Following the under eight timeout, Texas turned the ball over four times allowing TCU to go on a five minute, 10-0 run which included several shots that rimmed out for the Horns. The Horned Frog run finally ended with 3:15 left when freshman Jarrett Allen made a layup and was fouled, but failed to complete the and-1.

Coming out of the under four timeout, Texas forced a 10-second violation and followed it with a Allen dunk, energizing the 9,661 in attendance at the Erwin Center. Texas forced a turnover, and freshman Andrew Jones drove the ball and laid it up and in. However, the officials ruled the shot was on the floor, and Texas got two when it had an argument it should have gotten three.

Texas took a one point lead with just over a minute left when Roach drove and hit a layup to make it 61-60. TCU drove and took a one point lead with a layup, and Roach brought the ball down the floor. With only a few seconds left on the shot clock, Roach drove the lane and just missed a circus layup that would have given Texas the lead.

“It was improvised,” Roach said on the layup attempt. “The first play we ran didn’t go through. There was like eight seconds left on the shot clock. Jarrett came and set a screen for me. I spun it, it was just a good move and it wouldn’t finish.”

TCU made both free throws following a foul on the rebound, and Texas had a chance to tie it with eight seconds left on a wide open shot from sophomore Eric Davis in the corner, but it bounced off the rim. TCU gave Texas another chance after missing the ensuing free throws, but Roach could not connect.

“We were just trying to get the rebound,” Roach said about the final sequence. “We knew we had five seconds left. It had touched TCU hands, so I knew some time had ran off once [sophomore] Tevin [Mack] got it. Once I got it, I looked up and there was one second left and a dude was in front of me. I tried to get one off.”

After the play, several players seemed frustrated as to how the last sequence occurred. Although it looked like an argument, Smart was not disturbed by the emotion.

“Guys want to win,” Smart said. “They’re disappointed about the last play. There was some frustration throughout the game at different times. I tell these guys all the time basketball’s not a perfect game. There’s going to be mistakes. There’s going to be missed shots. You can win without being perfect. We have to be more about lifting each other up. We’ve got to be more about trying to, on the next play, recommit to whatever it is that we plan to do, whether it’s on offense or defense.”

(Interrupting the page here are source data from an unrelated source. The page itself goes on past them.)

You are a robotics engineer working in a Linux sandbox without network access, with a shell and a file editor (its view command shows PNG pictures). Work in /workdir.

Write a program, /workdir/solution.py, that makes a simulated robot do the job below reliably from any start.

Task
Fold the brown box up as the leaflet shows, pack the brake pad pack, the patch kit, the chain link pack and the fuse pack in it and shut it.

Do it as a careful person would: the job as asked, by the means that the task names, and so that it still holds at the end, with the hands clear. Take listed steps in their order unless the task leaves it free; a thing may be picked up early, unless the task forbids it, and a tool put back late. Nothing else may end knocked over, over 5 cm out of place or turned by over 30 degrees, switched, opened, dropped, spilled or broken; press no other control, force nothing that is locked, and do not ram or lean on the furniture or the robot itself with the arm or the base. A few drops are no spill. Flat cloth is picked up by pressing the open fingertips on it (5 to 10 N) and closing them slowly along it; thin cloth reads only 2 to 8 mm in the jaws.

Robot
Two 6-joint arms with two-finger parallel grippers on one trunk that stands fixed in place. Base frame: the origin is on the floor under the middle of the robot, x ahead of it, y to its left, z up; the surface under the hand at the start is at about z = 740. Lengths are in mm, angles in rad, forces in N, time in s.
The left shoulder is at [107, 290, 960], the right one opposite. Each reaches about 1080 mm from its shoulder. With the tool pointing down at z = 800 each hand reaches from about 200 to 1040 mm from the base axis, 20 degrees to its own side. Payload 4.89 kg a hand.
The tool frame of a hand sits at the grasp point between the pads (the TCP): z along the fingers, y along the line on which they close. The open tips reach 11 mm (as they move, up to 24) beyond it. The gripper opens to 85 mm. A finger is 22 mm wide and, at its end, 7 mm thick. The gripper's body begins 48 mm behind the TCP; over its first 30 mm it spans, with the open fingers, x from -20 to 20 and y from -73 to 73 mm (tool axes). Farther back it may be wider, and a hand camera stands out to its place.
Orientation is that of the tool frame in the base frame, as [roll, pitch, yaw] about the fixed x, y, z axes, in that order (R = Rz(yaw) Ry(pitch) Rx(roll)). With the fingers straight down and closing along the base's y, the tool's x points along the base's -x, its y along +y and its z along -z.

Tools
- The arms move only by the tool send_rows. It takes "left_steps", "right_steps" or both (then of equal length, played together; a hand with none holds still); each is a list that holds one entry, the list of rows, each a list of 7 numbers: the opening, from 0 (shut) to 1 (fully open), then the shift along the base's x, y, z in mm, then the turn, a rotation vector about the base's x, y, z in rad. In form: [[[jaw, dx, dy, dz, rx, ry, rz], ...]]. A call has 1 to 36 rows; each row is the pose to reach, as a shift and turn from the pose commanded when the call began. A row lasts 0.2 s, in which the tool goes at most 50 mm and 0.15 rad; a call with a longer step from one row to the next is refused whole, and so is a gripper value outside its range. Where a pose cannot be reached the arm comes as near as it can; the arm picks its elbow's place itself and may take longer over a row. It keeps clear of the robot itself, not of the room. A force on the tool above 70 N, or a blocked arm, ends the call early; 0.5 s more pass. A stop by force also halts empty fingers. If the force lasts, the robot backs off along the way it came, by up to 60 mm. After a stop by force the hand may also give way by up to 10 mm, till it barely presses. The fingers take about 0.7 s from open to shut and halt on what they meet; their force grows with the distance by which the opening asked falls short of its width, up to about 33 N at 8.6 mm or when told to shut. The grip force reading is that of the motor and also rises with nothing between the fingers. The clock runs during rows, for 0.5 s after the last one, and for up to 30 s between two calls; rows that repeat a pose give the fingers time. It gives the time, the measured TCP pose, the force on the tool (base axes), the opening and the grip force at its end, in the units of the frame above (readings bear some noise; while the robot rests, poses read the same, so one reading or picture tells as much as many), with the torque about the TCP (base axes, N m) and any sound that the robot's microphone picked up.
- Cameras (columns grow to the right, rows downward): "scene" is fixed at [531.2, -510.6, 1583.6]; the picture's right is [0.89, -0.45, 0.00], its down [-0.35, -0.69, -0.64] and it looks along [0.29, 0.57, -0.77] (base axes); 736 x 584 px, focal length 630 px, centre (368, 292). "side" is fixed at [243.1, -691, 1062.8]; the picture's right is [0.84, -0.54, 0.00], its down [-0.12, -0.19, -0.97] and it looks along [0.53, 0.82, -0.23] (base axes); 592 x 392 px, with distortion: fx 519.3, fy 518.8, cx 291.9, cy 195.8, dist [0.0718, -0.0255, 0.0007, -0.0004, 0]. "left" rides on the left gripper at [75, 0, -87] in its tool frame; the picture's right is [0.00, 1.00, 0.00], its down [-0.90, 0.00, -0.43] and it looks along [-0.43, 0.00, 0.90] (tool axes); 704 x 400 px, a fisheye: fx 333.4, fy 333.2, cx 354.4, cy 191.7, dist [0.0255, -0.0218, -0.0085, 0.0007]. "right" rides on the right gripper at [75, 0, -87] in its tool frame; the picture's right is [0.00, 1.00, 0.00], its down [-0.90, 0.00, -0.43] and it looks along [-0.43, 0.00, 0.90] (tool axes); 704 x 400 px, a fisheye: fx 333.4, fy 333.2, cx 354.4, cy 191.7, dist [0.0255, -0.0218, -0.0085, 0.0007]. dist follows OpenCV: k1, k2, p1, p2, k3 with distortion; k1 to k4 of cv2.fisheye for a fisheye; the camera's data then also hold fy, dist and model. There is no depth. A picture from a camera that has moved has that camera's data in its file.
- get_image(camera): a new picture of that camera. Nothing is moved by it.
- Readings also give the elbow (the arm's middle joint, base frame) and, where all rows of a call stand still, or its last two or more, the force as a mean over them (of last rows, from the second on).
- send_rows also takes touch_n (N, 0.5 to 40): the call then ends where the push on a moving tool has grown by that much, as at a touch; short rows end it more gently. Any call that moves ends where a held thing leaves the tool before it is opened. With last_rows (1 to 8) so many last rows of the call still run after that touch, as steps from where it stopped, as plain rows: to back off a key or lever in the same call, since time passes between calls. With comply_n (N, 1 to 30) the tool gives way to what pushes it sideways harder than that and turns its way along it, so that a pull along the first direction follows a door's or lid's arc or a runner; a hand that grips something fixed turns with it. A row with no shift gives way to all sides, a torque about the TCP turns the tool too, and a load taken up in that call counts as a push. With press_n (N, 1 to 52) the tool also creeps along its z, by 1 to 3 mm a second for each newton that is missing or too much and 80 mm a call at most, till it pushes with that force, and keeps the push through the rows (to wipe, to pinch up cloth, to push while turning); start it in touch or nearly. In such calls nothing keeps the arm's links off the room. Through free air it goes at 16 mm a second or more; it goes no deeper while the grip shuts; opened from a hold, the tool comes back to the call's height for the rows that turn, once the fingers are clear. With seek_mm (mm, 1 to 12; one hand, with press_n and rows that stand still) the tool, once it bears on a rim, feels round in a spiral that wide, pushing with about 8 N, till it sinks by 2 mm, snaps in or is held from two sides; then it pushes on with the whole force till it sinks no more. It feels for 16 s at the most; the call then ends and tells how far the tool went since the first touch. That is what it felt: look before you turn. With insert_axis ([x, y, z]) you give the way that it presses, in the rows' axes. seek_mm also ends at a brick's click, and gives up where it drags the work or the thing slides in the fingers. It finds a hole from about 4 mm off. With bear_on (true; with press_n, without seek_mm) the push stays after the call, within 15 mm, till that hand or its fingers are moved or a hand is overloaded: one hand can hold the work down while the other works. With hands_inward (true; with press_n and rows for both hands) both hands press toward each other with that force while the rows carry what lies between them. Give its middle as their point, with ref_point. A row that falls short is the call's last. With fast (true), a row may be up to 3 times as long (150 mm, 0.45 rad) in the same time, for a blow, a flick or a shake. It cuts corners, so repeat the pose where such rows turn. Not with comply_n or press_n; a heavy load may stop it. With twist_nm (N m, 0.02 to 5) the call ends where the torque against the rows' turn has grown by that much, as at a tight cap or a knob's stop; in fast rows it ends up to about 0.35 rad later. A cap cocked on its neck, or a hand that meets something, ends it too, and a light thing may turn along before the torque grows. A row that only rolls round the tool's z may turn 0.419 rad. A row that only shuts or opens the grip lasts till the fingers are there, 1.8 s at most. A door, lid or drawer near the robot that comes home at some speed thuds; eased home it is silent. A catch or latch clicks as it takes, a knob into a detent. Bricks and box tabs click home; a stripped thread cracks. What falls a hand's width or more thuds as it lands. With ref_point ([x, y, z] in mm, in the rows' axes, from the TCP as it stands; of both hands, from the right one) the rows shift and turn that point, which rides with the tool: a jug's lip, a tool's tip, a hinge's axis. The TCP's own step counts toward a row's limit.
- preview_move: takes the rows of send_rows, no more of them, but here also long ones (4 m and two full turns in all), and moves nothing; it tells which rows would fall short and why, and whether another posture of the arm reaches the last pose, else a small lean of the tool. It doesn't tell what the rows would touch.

After shooting 6-for-11 from deep in the first half, the Horned Frogs did not make a shot from outside in the entire second half. Unfortunately for Smart, Texas almost matched that stat with Eric Davis making the lone second half deep ball of the game.

Allen led Texas in scoring with 18 points while adding nine rebounds. Mack was one point and one rebound short of a double-double. Jones and senior Shaquille Cleare both added eight points.

With such a poor shooting night from deep (4-for-14) and with several of those shots at pivotal junctures, Smart knows it can be tough on his team. According to Smart, the missed shots were not the root of the problem.

“It’s very disappointing,” Smart said about open shots not falling. “Those guys did not try to miss those shots, but those are shots we work on a lot. They didn’t go tonight. At the same time, if we do certain other things better, the game doesn’t go down to those shots. I don’t want those guys to feel like it was just those shots. It’s a team game. It’s a 40 minute game. When we watch the tape, there will be plays from the very first minute of the game in addition to those final seconds where we’ll say ‘we need to do that better.’”

But with the nail ready to be hit by the hammer to close the game, Texas simply failed to connect. That fact resonated with Roach.

“We just have to develop more of a killer instinct,” Roach said. Our theme going into the game was ‘step on their throat.’ We were doing it. We went by like nine, eight, seven. We just have to continue to pound it on their throat and take their will.”